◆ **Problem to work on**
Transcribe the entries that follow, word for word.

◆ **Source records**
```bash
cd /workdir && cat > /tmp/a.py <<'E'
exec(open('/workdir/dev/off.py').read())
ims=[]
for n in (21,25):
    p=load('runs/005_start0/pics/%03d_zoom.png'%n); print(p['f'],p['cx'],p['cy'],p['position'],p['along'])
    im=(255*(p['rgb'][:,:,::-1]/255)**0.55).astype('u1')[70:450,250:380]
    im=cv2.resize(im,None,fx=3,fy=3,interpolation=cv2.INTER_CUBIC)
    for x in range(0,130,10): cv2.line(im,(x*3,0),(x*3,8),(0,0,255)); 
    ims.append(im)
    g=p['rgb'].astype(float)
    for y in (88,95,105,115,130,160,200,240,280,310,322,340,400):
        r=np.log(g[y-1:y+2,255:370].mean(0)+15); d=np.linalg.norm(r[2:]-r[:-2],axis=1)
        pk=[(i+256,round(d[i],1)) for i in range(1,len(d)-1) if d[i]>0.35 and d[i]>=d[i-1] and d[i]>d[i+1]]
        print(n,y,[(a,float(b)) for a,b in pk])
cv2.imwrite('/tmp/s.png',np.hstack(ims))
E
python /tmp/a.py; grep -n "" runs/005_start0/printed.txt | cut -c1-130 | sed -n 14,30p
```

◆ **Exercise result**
```bash
cd /workdir && cat > /tmp/a.py <<'E'
exec(open('/workdir/dev/off.py').read())
ims=[]
for n in (21,25):
    p=load('runs/005_start0/pics/%03d_zoom.png'%n); print(p['f'],p['cx'],p['cy'],p['position'],p['along'])
    im=(255*(p['rgb'][:,:,::-1]/255)**0.55).astype('u1')[70:450,250:380]
    im=cv2.resize(im,None,fx=3,fy=3,interpolation=cv2.INTER_CUBIC)
    for x in range(0,130,10): cv2.line(im,(x*3,0),(x*3,8),(0,0,255)); 
    ims.append(im)
    g=p['rgb'].astype(float)
    for y in (88,95,105,115,130,160,200,240,280,310,322,340,400):
        r=np.log(g[y-1:y+2,255:370].mean(0)+15); d=np.linalg.norm(r[2:]-r[:-2],axis=1)
        pk=[(i+256,round(d[i],1)) for i in range(1,len(d)-1) if d[i]>0.35 and d[i]>=d[i-1] and d[i]>d[i+1]]
        print(n,y,[(a,float(b)) for a,b in pk])
cv2.imwrite('/tmp/s.png',np.hstack(ims))
E
python /tmp/a.py; grep -n "" runs/005_start0/printed.txt | cut -c1-130 | sed -n 14,30p
```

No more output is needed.